Durant l’Oktoberfest, il est dégusté une quantité de bière phénoménale : plus de 7 millions de litres sur deux grosses semaines. Pour l’occasion, une bière est spécialement brassée. Il s’agit de la Märzenbier, ou bière de mars en français. C’est donc une bière de saison qui complète notre série sur ces bières éphémères.
L’histoire d’un style
Bavaroise par excellence, la Märzenbier était la dernière bière produite de la saison. Ceci pour deux raisons.
Premièrement, la Märzenbier est une bière de garde, de fermentation basse. Il faut tout d’abord savoir qu’elle ne pouvait être brassée qu’à une température de 10 °C. Avant les nombreuses avancées technologiques du 19e siècle, cela ne pouvait donc être fait que durant les mois d’hiver.
Ensuite, la bière devait respecter un temps de repos, la garde, de plusieurs mois afin de parfaire le brassin. Cette garde devait, elle aussi, être réalisée au frais. La géographie de la Bavière permettait cela grâce aux nombreuses caves creusées dans la roche des Alpes.

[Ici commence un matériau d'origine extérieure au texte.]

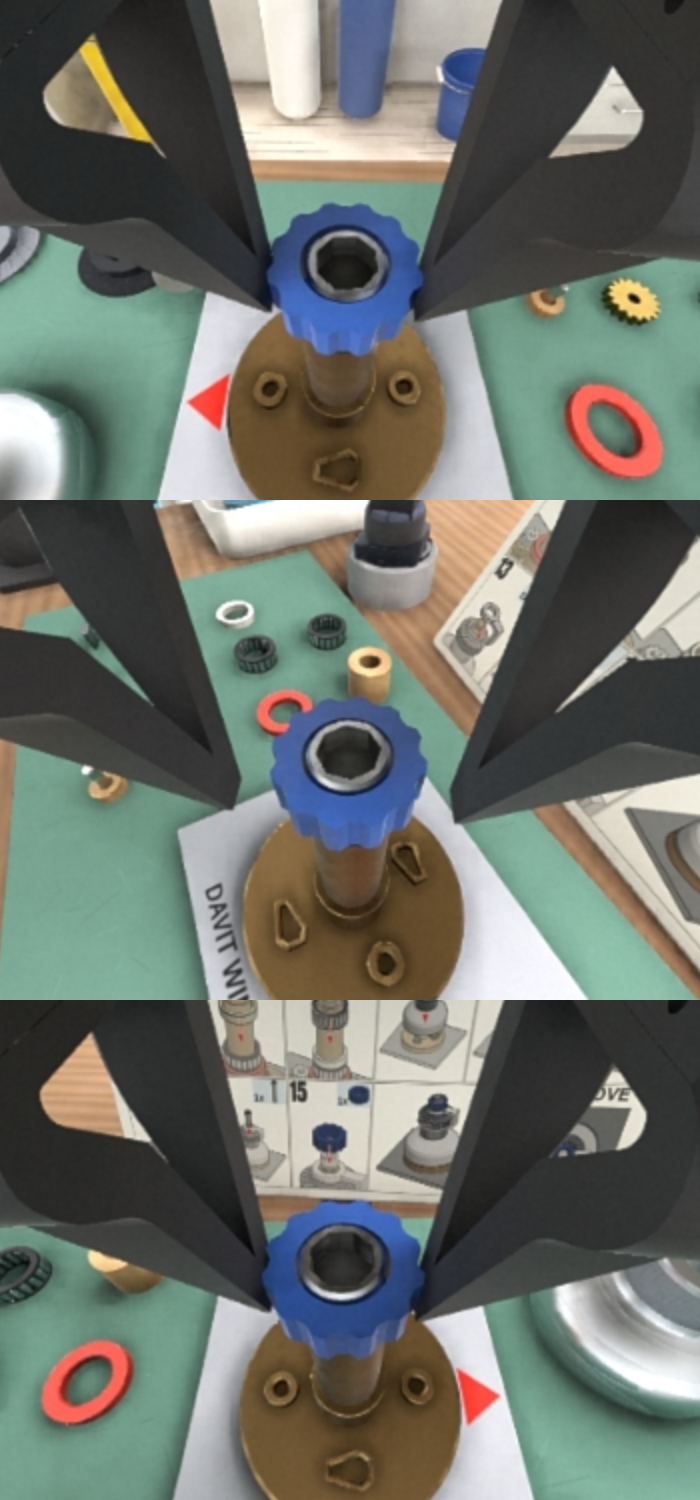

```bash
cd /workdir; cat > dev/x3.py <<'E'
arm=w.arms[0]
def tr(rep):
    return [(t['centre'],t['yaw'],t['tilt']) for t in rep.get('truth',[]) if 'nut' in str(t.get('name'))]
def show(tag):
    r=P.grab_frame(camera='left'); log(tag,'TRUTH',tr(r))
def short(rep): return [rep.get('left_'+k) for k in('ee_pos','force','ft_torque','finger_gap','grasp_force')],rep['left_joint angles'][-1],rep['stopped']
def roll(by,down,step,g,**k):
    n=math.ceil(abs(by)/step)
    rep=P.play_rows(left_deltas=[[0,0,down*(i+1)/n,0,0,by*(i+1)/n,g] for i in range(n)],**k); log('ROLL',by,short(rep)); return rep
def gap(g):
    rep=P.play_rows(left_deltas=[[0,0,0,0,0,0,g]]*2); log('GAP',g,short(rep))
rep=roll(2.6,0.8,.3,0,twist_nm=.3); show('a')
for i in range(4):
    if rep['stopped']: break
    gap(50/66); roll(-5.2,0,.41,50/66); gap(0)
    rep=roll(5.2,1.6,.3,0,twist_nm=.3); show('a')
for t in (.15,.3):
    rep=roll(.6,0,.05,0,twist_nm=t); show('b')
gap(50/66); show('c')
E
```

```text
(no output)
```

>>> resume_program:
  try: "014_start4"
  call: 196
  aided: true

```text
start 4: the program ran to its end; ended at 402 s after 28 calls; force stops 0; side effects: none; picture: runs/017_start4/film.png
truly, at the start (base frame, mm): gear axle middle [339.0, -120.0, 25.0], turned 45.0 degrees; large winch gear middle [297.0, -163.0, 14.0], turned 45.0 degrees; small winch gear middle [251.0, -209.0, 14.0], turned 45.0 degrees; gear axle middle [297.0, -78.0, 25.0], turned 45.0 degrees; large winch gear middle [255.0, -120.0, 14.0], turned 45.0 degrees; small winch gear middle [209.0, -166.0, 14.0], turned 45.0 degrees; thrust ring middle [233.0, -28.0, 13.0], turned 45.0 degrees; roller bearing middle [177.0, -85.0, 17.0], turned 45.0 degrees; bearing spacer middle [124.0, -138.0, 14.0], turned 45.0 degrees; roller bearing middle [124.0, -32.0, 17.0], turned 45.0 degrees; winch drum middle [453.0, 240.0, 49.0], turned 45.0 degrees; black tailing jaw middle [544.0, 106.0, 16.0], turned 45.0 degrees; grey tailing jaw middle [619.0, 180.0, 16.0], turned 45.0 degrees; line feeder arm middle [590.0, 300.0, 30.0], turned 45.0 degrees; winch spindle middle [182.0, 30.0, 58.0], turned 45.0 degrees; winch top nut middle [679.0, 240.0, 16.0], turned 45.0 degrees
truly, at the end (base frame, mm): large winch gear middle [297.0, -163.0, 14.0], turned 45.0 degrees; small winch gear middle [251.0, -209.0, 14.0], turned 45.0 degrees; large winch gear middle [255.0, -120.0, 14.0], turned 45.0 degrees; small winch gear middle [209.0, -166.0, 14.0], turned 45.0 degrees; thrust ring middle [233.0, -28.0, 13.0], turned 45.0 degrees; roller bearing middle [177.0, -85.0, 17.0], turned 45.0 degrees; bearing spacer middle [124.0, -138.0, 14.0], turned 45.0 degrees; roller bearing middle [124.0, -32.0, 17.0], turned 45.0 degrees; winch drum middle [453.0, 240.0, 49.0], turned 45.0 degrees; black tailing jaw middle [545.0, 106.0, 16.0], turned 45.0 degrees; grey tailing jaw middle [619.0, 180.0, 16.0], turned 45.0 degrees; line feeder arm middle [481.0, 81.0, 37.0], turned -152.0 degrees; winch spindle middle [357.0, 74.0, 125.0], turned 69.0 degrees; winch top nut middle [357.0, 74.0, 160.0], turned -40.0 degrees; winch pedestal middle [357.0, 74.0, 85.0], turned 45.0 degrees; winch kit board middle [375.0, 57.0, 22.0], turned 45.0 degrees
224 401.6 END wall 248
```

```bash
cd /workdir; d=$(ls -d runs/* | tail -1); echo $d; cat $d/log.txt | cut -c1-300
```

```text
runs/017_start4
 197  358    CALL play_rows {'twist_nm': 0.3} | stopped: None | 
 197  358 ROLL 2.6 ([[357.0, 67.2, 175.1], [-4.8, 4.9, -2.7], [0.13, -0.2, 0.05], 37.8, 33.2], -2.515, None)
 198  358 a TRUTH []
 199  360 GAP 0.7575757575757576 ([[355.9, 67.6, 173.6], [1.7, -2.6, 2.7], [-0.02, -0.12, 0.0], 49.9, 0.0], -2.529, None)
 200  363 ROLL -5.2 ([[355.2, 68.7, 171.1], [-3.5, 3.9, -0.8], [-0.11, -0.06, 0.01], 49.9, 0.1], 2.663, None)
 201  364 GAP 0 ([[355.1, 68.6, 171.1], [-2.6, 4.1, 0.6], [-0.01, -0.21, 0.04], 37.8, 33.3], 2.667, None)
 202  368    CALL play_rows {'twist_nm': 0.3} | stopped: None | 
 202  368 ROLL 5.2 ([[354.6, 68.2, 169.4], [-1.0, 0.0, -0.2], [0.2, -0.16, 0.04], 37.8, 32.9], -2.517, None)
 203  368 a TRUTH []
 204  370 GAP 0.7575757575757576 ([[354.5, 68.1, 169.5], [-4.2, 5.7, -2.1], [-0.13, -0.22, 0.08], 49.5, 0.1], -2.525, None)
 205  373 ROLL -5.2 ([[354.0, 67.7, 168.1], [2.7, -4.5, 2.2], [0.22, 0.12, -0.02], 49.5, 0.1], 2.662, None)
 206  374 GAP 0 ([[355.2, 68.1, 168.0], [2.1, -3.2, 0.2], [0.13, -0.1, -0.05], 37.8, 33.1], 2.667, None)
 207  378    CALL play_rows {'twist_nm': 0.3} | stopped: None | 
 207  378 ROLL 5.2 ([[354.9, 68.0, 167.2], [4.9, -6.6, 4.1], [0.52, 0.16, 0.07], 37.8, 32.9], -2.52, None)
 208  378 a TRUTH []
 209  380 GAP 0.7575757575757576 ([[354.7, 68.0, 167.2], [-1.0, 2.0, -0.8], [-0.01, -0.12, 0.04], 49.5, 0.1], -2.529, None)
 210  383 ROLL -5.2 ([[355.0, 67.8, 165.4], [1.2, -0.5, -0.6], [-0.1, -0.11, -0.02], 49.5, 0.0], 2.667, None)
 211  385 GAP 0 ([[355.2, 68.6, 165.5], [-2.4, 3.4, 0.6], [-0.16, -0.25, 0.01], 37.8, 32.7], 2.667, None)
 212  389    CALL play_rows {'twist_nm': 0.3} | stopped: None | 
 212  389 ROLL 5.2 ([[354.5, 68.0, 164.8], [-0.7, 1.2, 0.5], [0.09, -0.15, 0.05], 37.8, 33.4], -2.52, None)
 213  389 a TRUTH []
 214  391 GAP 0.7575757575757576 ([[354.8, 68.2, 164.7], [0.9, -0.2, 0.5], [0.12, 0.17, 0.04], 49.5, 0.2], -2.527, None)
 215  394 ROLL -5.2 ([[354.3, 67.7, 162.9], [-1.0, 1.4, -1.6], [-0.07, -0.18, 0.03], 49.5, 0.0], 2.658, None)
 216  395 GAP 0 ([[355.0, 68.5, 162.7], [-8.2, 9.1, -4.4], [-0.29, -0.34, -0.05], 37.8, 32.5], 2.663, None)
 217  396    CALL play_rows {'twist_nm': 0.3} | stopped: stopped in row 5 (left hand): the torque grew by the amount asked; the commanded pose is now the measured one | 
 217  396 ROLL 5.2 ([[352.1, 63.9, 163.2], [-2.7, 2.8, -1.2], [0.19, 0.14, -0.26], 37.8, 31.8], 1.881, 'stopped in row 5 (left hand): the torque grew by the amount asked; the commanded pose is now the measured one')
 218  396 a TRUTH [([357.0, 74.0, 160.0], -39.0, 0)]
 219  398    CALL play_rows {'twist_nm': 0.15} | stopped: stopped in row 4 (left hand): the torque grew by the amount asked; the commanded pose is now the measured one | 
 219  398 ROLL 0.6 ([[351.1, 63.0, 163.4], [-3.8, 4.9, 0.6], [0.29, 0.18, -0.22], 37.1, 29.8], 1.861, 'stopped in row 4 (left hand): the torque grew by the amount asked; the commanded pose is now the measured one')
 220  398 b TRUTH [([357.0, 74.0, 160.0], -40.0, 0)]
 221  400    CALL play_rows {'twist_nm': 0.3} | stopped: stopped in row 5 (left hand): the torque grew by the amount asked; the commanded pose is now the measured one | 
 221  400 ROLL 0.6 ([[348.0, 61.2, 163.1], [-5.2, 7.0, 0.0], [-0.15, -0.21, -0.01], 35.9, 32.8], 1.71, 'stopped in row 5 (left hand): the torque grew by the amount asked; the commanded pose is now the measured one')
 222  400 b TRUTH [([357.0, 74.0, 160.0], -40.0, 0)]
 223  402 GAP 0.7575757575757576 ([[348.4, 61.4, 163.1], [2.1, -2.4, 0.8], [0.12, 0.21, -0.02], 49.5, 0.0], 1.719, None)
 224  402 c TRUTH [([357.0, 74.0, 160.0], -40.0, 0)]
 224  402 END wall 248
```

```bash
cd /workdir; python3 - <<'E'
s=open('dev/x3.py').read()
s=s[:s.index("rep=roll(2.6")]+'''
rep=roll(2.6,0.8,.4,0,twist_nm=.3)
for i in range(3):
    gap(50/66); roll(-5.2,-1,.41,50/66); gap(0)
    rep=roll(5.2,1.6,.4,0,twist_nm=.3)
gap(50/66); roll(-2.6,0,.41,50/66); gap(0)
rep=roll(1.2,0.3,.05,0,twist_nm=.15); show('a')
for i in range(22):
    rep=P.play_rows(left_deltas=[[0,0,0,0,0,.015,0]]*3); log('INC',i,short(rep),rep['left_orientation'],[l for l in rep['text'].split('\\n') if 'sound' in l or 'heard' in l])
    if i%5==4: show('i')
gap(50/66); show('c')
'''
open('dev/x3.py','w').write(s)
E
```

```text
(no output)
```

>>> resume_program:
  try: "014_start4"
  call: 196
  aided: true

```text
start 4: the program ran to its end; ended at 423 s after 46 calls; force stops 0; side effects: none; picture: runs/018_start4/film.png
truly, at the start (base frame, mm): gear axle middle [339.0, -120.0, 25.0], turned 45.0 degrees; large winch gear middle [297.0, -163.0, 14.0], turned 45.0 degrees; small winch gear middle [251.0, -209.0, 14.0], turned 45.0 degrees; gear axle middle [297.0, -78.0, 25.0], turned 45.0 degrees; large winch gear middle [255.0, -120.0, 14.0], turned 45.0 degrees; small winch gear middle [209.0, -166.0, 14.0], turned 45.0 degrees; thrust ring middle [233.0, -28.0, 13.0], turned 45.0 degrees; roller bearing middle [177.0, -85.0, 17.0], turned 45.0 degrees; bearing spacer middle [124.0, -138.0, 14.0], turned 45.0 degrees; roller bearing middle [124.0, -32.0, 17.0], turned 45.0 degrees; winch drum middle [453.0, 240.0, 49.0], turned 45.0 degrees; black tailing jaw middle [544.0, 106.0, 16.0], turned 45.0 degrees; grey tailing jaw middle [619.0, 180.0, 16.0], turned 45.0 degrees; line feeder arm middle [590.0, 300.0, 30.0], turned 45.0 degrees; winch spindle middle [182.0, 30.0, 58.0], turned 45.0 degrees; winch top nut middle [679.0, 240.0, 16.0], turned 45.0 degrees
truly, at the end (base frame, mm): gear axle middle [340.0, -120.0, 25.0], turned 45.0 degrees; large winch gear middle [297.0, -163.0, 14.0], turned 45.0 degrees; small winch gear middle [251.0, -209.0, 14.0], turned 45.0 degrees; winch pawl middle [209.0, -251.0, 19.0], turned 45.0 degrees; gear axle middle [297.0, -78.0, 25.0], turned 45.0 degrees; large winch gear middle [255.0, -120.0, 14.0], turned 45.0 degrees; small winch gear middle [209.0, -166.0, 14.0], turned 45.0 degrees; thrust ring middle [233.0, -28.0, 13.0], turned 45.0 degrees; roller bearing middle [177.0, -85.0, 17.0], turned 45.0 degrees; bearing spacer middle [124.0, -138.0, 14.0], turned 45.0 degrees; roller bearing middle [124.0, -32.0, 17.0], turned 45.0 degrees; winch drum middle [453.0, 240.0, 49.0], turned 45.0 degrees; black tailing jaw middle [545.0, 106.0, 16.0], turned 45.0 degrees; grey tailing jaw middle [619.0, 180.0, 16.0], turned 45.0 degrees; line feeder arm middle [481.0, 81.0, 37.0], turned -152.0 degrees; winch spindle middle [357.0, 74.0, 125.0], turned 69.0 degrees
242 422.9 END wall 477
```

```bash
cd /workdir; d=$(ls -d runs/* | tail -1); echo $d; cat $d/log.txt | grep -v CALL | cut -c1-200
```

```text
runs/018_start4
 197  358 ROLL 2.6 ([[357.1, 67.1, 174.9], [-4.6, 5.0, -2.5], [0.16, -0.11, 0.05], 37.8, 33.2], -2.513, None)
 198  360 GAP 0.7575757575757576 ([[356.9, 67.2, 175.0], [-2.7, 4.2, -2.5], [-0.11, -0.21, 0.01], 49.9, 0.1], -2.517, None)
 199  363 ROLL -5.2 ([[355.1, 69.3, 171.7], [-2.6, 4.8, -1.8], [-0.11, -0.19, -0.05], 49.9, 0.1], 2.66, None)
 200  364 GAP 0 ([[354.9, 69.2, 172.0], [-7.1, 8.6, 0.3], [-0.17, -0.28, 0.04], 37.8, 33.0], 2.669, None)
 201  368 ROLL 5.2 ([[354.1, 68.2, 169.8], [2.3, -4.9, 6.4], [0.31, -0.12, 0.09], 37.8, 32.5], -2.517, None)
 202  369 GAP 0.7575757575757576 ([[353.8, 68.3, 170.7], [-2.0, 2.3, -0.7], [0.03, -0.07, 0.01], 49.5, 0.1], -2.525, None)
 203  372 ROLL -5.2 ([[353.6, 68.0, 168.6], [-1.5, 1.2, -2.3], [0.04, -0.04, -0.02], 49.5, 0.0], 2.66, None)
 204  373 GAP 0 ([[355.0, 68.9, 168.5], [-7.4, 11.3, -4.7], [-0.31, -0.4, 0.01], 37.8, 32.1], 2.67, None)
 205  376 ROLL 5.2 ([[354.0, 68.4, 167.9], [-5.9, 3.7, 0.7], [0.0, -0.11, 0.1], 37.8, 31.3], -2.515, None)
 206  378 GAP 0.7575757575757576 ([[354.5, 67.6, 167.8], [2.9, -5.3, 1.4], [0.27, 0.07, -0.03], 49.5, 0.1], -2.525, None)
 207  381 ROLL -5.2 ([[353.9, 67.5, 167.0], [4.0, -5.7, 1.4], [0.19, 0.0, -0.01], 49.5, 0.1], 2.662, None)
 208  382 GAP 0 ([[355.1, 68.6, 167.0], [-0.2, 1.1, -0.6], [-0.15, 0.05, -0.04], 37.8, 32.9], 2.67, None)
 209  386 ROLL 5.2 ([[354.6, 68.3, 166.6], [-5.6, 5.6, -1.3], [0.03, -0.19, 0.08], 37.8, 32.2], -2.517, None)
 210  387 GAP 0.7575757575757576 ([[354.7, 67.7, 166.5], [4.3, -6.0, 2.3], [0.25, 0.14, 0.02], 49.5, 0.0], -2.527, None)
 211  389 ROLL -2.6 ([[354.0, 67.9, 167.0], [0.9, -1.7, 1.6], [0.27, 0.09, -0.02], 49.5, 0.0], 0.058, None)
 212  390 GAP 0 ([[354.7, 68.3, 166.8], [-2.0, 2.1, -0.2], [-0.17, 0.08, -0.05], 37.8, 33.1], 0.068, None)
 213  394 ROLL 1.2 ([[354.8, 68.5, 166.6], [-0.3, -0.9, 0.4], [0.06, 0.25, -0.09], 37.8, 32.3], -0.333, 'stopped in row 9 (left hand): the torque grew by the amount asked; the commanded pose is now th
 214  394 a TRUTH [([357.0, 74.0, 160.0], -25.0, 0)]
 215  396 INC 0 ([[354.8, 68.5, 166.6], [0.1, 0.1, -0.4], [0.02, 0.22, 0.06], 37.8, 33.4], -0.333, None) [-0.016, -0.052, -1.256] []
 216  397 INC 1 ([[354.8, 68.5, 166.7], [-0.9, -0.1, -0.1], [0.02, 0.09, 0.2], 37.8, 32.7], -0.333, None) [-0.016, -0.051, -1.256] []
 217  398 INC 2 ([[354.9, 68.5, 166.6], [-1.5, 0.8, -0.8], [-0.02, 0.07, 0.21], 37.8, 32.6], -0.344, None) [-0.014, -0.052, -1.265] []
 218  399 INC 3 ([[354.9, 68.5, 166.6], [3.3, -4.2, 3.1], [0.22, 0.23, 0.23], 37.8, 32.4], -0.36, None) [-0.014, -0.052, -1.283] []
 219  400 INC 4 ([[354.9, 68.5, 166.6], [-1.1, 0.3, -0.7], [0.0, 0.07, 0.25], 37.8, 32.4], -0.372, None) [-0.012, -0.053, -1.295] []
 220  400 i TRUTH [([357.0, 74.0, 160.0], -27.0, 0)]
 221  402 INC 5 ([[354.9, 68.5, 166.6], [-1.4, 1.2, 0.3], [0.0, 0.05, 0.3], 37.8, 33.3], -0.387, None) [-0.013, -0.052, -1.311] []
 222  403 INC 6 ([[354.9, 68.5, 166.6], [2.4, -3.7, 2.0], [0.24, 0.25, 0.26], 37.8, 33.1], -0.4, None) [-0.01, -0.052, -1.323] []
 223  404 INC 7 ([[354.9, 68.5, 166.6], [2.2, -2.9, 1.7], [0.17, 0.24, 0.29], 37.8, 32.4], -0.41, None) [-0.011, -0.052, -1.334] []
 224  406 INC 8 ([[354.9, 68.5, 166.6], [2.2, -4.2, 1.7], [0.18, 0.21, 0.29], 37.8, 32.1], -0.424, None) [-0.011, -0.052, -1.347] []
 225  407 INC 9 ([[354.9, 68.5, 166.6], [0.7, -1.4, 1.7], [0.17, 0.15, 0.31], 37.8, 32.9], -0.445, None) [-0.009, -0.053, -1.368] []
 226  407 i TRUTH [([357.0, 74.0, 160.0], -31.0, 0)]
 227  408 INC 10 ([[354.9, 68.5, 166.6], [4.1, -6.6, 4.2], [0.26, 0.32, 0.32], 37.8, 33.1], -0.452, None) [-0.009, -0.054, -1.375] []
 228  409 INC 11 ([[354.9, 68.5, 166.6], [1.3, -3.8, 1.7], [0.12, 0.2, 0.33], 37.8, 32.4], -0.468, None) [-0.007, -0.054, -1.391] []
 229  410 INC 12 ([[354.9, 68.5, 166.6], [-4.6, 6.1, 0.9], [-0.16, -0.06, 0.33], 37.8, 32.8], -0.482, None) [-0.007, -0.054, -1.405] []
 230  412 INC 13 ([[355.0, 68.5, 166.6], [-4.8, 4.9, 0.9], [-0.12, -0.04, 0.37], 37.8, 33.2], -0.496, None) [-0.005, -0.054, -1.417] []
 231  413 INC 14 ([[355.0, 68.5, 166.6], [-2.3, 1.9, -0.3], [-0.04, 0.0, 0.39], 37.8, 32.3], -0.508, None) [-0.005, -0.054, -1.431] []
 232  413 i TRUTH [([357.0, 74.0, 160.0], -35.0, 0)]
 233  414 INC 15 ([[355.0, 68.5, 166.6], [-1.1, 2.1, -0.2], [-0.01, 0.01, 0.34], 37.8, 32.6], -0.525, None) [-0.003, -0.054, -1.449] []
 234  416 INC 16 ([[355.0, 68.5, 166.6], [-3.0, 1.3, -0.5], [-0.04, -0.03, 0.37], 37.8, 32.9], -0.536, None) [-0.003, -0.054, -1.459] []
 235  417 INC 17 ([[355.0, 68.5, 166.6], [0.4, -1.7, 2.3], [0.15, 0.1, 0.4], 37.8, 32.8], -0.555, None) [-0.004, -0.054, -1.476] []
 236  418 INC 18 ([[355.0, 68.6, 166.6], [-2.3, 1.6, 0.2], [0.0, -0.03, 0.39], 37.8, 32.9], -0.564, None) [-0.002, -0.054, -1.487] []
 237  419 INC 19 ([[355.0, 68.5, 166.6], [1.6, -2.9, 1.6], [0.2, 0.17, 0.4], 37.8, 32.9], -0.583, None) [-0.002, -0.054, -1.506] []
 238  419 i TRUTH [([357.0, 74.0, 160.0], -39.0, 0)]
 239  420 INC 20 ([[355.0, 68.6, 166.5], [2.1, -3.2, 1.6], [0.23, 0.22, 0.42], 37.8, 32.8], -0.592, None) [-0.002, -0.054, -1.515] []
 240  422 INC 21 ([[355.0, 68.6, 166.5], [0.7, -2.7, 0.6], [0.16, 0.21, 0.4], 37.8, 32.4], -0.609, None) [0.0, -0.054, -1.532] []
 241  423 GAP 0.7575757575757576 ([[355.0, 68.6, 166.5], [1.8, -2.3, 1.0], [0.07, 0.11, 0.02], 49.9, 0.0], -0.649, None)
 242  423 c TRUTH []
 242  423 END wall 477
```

C’est d’ailleurs ce stockage (“lagern” en allemand) qui a donné le nom de “Lager” aux bières de fermentation basse. Les caves ainsi creusées étaient également souvent supplantées par des châtaigniers pour offrir de l’ombre l’été et garder au frais les Hommes et le sol. Ainsi sont nés les fameux “biergarten” bavarois, traduis par “jardin à bière” en français.
La dernière bière de la saison
La deuxième raison d’une production tardive concerne le climat. En effet, un édit de 1539 interdisait toute production de bière entre la Saint-Georges (le 23 avril) et la Saint-Michel (le 23 septembre).
Cet édit, postérieur au Reinheitsgebot (1516), avait pour objectif de réduire les risques d’incendie imputé au brassage durant les mois les plus chauds de l’année. La flamme nue nécessaire à la chauffe ainsi que les températures élevées auraient pu déclencher des incendies dévastateurs alors que les stocks de céréales pour le reste de la saison se trouvaient fréquemment à proximité.
La bière de mars était alors la dernière bière produite de la saison. Elle devait être suffisamment conservable pour être bue jusqu’à la fin de l’été. Afin de faciliter cette conservation, la bière est légèrement plus chargée en alcool et en houblon que les bières habituelles. Elle titrait alors entre 5,5 et 6,5 %.
À la fin du mois de septembre, qui coïncide avec la fin des récoltes, les stocks restant de bière étaient écoulés lors de grandes fêtes annuelles et la production reprenait alors.

La Märzenbier aujourd’hui
Ce n’est que depuis le 17 octobre 1810 qu’est fêté l’Oktoberfest à Munich, où sont bues des cuvées spécialement produites pour l’occasion, qui restent ancrées dans la tradition. Nous avons déjà réalisé deux articles sur la fête de la bière munichoise si vous souhaitez en apprendre plus :
Avec les avancées technologiques de la révolution industrielle du milieu du 19e siècle, et particulièrement les travaux de réfrigération de Carl Von Linde, il est désormais possible de brasser la bière Lager toute l’année.
De même, il fallait à l’époque observer une période de garde de plusieurs mois. Aujourd’hui, seules quelques semaines, voire quelques jours pour les plus gros industriels, suffisent à clarifier et équilibrer le brassin. La Märzenbier de l’Oktoberfest n’est alors plus produite en mars. Elle respecte tout de même une garde de huit semaines contre quatre pour les autres bières habituellement produites par les brasseries.
La bière de mars est donc une bière modérément alcoolisée et assez houblonnée. Elle dégage des arômes légèrement grillés et caramélisés, d’une robe dorée tirant sur le cuivré.
Après avoir découvert la bière de Noël traditionnellement brassée en été, la bière à la citrouille brassée à l’automne et la bière Saison brassée l’hiver, nous venons de voir la bière de mars, brassée… en mars.
Témoins, elle aussi, de traditions ancestrales, la Märzenbier continue de faire parler d’elle chaque année lors des fêtes de l’Oktoberfest, pour le plus grand plaisir de notre palais.